7. A radiology-specific sketch (for later discussion)

Section titled “7. A radiology-specific sketch (for later discussion)”

If you wanted to build an “autoresearch for radiology model tuning” in your AI unit:

┌──────────────────────┬──────────────────────────────────────────────┐
│ prepare.py analogue │ Loads de-identified dataset, computes │
│ (frozen) │ AUC/Sensitivity@Spec/DiceScore on a pinned │
│ │ val split. Read-only. │
├──────────────────────┼──────────────────────────────────────────────┤
│ train.py analogue │ A single file containing model, augmentations,│
│ (agent-mutable) │ optimizer, loss. ~500 lines, one GPU. │
├──────────────────────┼──────────────────────────────────────────────┤
│ program.md analogue │ Domain guardrails: "do not disable │
│ (human-mutable) │ augmentation of lesion masks", "keep spatial │
│ │ resolution ≥ X", "flag any change that │
│ │ reduces sensitivity below baseline for │
│ │ clinical review before keep". │
├──────────────────────┼──────────────────────────────────────────────┤
│ Trial budget │ 10–20 min / run on local H100. │
├──────────────────────┼──────────────────────────────────────────────┤
│ Keep/discard rule │ Primary: AUC on val.
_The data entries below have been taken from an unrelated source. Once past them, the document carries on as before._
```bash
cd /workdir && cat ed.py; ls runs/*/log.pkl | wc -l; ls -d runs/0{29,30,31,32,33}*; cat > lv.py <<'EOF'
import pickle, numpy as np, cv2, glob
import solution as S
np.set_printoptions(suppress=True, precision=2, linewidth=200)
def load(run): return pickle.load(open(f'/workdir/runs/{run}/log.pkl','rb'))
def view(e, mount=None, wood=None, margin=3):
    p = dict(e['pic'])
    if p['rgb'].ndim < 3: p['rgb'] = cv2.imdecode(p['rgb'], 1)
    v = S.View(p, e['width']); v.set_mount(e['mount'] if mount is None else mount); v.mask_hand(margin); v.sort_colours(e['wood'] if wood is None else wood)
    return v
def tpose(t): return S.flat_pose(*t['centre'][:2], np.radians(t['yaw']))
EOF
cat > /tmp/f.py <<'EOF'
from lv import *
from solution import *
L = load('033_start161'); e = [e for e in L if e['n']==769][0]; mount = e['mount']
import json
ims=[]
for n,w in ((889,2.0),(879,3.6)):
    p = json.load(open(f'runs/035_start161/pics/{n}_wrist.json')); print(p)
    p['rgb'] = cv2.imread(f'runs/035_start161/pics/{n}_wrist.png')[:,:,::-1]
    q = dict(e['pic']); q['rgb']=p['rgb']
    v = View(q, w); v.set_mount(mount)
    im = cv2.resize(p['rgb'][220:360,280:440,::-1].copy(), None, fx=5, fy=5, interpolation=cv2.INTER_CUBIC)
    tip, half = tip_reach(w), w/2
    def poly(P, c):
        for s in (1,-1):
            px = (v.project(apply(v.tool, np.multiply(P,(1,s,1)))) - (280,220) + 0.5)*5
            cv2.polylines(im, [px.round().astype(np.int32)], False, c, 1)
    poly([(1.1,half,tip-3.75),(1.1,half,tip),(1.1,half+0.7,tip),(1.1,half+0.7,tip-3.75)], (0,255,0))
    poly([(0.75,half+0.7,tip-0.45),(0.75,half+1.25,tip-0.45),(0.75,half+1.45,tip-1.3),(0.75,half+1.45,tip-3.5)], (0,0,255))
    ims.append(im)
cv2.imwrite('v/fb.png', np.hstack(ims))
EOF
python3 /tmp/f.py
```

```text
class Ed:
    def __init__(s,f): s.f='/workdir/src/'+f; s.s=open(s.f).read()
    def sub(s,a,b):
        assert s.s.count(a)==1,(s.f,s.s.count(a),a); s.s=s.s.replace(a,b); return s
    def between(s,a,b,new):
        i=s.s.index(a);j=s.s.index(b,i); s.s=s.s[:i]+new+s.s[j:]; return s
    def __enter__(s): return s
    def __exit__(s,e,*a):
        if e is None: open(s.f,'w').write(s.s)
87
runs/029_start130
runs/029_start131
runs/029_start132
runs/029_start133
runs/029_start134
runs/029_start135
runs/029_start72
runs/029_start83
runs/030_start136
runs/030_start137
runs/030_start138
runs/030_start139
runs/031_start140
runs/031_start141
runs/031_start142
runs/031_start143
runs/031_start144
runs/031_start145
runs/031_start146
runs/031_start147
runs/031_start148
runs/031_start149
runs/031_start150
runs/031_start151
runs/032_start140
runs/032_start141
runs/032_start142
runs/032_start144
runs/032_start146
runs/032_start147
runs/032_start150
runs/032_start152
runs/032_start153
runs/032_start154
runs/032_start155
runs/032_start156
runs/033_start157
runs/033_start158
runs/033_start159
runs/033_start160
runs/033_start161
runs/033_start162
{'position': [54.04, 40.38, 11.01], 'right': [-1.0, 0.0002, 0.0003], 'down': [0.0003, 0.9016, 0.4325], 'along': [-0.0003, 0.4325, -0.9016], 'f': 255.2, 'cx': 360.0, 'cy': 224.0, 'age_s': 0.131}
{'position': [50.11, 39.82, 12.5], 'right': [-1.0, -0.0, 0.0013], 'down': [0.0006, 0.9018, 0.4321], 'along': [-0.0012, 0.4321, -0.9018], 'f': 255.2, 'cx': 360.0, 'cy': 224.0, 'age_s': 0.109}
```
Gate: sensitivity │
│ │ floor; human review for clinical-risk wins. │
└──────────────────────┴──────────────────────────────────────────────┘

The open question is the human gate — medical AI is one of the domains where fully autonomous keep/discard is probably inappropriate. A reasonable compromise: autonomous within a sandbox of architecture/hyperparameter changes, human-gated for anything that changes preprocessing, loss function, or data handling.


Karpathy didn’t build an autonomous researcher. He built an environment in which autonomous research emerges from a standard LLM + git + a scalar metric.

The LLM is the cheap part. The environment design is the expensive, transferable insight — and it ports to almost any optimization-shaped problem where you can name a number and freeze a rule.